Sadaharu Horio, Performance (2001)
Sadahura Horio, Self Portrait (n.d.)
Courtesy of Sadahura Horio



SADAHARU HORIO: PERFORMANCE

Melody Yu-Ming Chia Tiampo


If the Shiraga exhibition suggested that the battle for Gutai is still stubbornly stuck in the annals of history, the performance by Sadaharu Horio at the Fukui International Art Festival on August 18th reminded us to think in the present tense and to notice that the Gutai belongs not only to scholars and curators, but also to the artists, 29 years after its official end. It is as if in his continuing project, Horio, one of the youngest former members of the group, attempts a material exegesis of the Gutai, laying claim to that precarious zone between performance and painting which has so often been obscured out of taxonomic zeal.

Horio maintains the fundamental philosophical issues of Gutai, but demonstrates their flexibility and endurance by pairing them with a level of community engagement and a concern for everyday life that gives the project a sense of energy, contemporaneity, and relevance. This is art as an ethical project, a way of making art out of daily life, and daily life out of art, like the layer of paint applied as part of his quotidian ritual to an assemblage of ordinary objects in the entryway to his home—objects which have undergone a sculptural metamorphosis under 10 years of accumulated paint.

In his performance for the Fukui Festival, Horio tied together 200 sheets of brilliant blue tarp, and had the audience help him to stretch this over one kilometer of riverbank, cutting through the drab landscape with a disquieting plastic vitality. It was the experience of the performance however, that was the most engaging aspect of the piece—the transformation of a pile of plastic tarps into a giant fluttering kite, as our ephemeral community worked towards a common goal. It was a goal which took just over an hour to achieve, a lot more cooperation and a lot more physical effort than any of the audience had expected. It was just that—the effort involved and the sheer scale of the work, which served as a poignant reminder of the unequal, and often brutal relationship that exists between man and nature in Japan, a series of volcanic islands victim to an astonishing number of earthquakes, tsunami, typhoons, and hurricanes each year. The fact that the tarps were exactly the same material that was used to create makeshift shelters after the Great Hanshin Earthquake of 1995 further enhanced those layers of meaning.

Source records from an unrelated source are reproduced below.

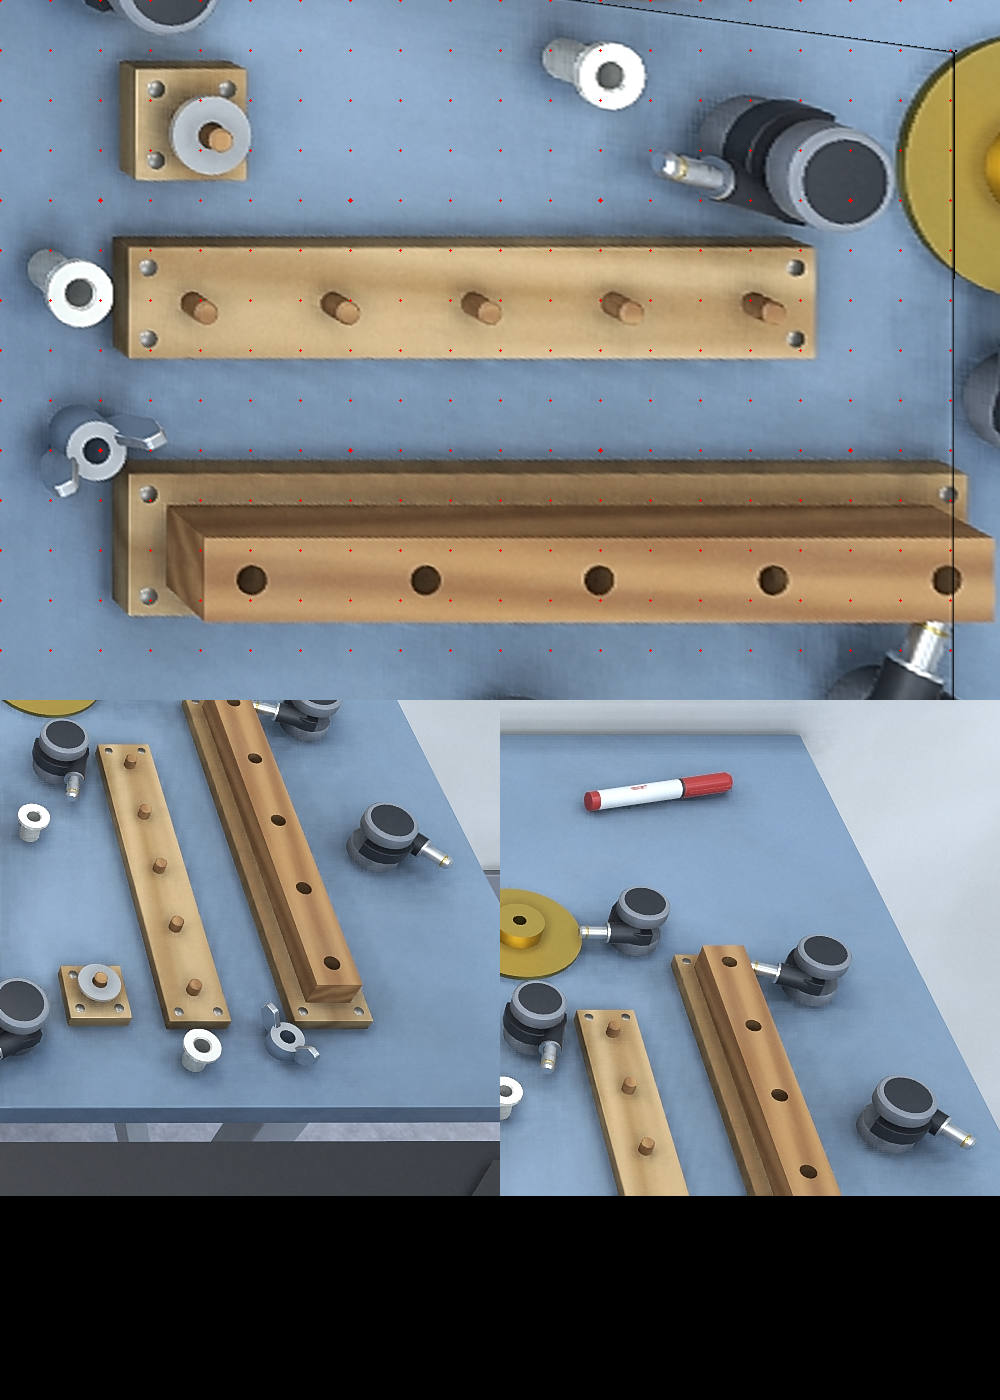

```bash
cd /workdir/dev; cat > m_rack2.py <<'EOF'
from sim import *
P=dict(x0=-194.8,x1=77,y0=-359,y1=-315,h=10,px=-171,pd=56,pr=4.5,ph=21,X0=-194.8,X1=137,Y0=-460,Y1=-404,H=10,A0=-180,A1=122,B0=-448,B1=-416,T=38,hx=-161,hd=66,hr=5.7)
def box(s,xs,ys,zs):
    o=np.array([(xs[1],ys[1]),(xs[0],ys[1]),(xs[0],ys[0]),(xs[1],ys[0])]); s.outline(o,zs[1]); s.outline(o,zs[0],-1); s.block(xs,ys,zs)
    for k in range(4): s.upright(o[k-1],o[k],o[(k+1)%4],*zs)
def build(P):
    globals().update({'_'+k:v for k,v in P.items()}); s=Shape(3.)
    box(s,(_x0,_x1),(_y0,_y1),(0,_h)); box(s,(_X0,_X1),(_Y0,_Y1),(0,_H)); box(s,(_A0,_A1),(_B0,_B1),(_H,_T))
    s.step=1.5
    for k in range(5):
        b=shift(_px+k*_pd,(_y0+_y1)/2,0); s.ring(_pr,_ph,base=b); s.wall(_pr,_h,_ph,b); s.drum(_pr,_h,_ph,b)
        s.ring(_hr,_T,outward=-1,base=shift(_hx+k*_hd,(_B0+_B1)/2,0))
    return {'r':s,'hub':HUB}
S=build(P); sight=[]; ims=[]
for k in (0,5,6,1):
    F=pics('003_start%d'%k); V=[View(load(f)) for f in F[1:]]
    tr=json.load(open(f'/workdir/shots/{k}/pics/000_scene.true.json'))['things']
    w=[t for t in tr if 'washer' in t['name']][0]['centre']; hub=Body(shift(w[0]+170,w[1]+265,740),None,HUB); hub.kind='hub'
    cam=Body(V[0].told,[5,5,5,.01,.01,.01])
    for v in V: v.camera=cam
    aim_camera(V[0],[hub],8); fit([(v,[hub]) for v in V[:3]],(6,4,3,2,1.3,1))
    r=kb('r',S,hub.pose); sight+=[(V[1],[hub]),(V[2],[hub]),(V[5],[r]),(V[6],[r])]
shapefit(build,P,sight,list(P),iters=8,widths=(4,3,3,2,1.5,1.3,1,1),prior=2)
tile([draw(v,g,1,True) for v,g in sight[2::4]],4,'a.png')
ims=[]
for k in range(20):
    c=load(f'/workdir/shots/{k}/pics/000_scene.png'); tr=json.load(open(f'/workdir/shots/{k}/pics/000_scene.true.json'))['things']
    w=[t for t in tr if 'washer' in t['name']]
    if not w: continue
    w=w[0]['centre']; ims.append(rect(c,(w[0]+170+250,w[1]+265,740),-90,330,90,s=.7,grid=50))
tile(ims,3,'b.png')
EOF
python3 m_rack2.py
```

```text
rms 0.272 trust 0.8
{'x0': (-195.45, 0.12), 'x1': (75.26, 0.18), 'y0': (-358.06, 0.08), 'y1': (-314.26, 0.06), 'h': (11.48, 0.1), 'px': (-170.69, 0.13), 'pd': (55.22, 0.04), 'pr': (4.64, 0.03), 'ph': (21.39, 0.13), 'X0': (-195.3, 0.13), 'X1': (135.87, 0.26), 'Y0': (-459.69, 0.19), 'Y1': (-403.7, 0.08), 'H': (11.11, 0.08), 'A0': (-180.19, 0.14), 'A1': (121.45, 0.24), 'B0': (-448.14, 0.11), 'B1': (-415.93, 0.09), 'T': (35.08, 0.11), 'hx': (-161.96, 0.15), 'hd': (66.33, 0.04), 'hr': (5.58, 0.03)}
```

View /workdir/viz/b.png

Functioning as a scar, the work not only cleaved open the landscape and revisited old wounds, but also served as a reminder of the new possibilities of community that emerged out of this trauma. Although remembered as an event that shattered the lives of many of the participants and their friends, it is also recognized as the moment that gave birth to volunteerism and brought out charity, and community in an urban society that before, rarely looked beyond the boundaries of the nuclear family. For Horio, it is because of these touchingly human links that we survive, building layer upon layer of ordinary friendship and community to which he gives form somewhere between performance and the plastic arts.